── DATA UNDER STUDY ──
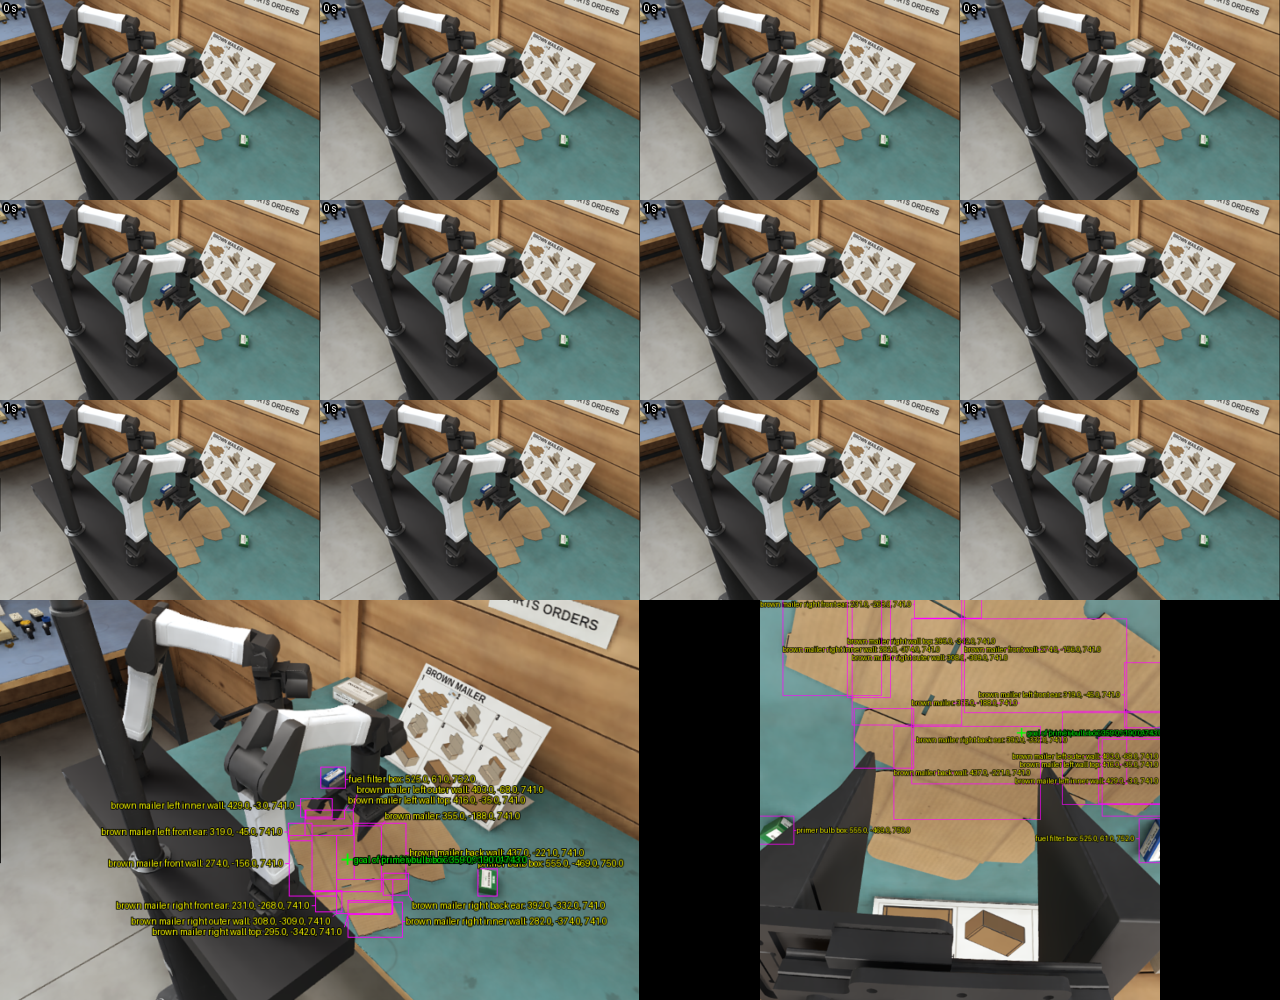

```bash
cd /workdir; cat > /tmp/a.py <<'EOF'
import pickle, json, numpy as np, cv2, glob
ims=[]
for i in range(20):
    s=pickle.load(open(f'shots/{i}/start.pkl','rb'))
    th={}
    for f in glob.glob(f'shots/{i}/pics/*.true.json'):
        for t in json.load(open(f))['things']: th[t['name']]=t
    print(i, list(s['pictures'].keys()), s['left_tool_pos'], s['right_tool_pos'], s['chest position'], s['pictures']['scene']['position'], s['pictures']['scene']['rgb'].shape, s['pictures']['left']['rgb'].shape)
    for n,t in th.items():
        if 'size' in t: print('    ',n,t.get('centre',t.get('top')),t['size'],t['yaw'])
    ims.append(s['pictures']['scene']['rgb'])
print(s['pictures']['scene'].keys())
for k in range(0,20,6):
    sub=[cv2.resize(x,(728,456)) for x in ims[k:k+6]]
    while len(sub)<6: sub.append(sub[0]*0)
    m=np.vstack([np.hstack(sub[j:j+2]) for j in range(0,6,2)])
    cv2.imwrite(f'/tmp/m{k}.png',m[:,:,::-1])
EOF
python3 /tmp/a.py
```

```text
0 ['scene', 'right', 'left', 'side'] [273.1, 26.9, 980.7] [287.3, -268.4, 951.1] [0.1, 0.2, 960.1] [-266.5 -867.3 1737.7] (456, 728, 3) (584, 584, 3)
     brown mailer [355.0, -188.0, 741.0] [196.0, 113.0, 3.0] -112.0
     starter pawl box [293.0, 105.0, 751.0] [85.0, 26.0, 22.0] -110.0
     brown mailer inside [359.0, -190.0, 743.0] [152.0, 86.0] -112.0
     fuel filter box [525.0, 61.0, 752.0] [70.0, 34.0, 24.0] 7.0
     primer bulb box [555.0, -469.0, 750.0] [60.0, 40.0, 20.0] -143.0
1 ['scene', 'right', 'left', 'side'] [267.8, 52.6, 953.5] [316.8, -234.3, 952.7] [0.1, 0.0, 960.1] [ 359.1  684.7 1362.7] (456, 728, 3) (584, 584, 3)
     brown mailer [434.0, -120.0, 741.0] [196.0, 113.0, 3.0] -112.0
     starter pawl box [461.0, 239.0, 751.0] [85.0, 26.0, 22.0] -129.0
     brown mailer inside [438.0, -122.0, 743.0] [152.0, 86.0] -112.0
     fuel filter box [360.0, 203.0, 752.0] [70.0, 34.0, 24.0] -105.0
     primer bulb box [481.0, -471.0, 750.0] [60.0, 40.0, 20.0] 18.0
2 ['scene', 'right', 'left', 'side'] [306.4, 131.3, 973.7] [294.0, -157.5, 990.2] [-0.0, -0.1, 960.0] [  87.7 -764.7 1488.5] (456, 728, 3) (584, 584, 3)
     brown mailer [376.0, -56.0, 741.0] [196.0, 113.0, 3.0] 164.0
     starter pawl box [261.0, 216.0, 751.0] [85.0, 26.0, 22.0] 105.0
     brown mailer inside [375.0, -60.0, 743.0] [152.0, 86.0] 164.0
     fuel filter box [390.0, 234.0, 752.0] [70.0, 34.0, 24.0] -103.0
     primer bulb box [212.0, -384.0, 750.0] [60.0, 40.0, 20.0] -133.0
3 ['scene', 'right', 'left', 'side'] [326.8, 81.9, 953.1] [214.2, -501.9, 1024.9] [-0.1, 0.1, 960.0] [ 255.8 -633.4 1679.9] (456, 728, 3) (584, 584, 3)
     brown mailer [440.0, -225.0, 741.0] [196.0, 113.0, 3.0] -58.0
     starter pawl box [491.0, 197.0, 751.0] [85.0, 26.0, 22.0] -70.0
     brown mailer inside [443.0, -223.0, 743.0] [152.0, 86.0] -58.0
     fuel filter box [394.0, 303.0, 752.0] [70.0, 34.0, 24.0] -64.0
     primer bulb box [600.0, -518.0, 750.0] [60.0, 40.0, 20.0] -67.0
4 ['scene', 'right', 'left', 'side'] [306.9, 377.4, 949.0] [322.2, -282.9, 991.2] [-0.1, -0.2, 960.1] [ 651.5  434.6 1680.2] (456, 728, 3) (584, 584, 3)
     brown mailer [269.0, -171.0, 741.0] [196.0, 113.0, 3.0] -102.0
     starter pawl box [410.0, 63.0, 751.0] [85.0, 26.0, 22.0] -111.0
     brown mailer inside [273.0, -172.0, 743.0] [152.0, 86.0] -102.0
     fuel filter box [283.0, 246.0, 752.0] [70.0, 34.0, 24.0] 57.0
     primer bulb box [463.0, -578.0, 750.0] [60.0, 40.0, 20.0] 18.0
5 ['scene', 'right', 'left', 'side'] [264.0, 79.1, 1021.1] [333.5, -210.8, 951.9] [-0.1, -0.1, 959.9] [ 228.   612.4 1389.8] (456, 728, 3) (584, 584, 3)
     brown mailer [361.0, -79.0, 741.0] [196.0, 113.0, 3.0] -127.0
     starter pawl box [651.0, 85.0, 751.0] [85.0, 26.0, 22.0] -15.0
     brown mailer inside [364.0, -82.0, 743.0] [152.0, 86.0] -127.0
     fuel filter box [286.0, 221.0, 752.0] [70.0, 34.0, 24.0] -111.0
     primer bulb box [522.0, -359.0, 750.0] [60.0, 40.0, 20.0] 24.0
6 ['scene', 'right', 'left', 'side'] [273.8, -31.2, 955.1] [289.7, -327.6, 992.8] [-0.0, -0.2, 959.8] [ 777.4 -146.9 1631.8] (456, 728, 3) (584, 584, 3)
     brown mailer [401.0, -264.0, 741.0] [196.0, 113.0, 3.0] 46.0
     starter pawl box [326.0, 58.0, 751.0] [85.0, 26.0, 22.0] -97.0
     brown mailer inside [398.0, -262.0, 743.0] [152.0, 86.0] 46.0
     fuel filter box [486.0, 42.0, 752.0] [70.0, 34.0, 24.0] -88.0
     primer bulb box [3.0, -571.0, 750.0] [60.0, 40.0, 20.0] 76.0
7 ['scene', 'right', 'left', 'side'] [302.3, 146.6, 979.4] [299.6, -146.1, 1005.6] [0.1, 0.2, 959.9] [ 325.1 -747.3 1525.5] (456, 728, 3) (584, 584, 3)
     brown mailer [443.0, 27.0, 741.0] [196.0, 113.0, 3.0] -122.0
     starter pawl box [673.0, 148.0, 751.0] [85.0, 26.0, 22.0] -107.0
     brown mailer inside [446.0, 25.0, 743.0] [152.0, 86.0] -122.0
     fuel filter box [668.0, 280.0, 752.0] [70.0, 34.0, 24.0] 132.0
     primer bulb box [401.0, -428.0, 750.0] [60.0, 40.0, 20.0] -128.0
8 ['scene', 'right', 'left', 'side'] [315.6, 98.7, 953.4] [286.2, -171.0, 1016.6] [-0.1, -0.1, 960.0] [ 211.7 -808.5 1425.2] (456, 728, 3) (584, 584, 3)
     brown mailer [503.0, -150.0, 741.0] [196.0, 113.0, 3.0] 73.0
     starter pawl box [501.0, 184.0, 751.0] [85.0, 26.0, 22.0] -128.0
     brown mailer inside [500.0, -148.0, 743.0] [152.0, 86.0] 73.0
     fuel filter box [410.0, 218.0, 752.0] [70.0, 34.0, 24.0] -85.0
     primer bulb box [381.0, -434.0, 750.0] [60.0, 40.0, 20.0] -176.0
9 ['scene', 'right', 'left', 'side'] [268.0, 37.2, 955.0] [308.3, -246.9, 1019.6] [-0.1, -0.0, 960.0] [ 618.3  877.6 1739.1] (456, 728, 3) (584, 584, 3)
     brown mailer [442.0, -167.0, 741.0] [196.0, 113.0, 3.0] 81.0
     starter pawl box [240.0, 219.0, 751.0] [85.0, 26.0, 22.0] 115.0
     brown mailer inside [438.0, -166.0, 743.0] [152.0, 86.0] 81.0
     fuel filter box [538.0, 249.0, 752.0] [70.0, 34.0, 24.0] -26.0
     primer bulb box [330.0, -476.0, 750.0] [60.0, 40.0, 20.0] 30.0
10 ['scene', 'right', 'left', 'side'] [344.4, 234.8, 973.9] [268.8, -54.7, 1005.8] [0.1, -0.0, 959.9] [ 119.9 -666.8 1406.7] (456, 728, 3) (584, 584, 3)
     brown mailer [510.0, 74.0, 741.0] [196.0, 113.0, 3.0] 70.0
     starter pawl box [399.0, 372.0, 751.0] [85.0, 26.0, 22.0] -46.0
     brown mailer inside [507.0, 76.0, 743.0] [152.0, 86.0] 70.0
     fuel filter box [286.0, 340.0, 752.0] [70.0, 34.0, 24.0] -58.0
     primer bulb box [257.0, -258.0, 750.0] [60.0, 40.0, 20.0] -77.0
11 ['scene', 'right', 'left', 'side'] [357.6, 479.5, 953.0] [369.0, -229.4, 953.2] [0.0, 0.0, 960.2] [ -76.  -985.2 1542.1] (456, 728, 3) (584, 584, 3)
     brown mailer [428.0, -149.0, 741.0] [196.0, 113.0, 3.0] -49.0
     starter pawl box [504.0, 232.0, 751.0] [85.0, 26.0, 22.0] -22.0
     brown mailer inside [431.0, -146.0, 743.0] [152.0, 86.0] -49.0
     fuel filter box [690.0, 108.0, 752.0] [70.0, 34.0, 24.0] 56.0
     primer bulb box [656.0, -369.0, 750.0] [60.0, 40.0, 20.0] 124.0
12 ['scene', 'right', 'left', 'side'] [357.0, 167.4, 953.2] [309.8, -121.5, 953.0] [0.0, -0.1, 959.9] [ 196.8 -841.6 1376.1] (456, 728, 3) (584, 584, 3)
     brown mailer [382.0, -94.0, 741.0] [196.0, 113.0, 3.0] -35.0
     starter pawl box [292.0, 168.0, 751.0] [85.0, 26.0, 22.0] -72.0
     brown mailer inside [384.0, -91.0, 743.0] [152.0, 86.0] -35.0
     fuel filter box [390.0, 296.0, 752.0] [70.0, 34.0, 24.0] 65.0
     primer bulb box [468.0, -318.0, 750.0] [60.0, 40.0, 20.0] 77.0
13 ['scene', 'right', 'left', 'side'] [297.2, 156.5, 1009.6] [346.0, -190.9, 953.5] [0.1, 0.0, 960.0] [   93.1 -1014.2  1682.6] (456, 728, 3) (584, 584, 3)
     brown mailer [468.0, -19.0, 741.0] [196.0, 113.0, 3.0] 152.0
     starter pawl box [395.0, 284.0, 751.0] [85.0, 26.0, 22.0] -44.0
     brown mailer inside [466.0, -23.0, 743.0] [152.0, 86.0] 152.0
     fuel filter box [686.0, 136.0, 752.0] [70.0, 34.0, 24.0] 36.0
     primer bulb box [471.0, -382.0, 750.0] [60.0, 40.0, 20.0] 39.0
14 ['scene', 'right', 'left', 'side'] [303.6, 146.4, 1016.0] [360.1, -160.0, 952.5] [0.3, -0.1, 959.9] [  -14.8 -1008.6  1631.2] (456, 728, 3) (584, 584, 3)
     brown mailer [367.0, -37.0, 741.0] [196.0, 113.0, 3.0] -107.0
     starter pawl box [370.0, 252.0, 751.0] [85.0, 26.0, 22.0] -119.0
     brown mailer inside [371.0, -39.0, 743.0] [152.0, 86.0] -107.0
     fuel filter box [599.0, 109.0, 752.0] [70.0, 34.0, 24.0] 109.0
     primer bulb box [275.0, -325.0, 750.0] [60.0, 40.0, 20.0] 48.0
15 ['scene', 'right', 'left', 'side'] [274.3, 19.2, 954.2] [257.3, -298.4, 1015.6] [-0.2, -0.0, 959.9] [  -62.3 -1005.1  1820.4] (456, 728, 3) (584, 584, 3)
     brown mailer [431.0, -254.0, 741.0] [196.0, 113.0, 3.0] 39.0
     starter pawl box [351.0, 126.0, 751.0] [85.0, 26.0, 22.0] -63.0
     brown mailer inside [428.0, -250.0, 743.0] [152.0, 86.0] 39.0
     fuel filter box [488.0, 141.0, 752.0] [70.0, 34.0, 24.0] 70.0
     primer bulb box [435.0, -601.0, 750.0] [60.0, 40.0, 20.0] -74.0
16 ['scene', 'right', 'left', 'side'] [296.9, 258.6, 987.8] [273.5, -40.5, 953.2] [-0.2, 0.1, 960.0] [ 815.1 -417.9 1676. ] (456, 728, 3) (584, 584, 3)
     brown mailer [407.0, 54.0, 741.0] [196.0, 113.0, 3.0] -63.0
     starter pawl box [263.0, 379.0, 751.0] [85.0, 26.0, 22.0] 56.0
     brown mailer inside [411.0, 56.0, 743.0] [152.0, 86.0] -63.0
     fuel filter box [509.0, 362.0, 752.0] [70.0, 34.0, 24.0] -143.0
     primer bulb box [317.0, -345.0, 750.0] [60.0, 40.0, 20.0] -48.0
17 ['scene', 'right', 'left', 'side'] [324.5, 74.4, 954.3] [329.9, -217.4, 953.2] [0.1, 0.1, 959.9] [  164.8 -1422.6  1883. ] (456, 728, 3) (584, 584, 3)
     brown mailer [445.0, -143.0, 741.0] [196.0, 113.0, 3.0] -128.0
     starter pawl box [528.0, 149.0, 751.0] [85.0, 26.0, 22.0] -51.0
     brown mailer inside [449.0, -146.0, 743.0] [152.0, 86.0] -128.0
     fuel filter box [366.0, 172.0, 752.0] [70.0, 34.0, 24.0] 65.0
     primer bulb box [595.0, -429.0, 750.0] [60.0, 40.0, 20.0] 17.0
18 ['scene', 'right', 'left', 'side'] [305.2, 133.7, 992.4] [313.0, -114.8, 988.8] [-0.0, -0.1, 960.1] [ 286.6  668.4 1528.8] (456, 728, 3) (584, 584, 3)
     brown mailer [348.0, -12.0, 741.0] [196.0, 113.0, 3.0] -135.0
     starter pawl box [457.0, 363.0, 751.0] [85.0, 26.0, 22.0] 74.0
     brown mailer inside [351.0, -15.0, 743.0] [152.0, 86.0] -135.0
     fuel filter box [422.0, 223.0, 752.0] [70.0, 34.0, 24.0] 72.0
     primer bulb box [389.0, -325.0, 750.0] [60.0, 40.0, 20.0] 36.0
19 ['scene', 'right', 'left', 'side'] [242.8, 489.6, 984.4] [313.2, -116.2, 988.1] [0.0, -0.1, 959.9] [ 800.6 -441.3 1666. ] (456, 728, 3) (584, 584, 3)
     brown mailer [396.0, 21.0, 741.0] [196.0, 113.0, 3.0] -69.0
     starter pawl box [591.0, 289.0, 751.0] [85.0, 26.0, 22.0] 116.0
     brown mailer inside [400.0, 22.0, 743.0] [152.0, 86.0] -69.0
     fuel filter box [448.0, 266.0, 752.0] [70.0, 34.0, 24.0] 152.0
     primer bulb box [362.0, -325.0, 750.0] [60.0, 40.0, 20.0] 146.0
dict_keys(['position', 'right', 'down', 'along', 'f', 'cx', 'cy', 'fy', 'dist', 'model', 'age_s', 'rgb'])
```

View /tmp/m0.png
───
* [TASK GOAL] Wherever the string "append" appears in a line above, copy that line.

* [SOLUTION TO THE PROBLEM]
    ims.append(s['pictures']['scene']['rgb'])
    while len(sub)<6: sub.append(sub[0]*0)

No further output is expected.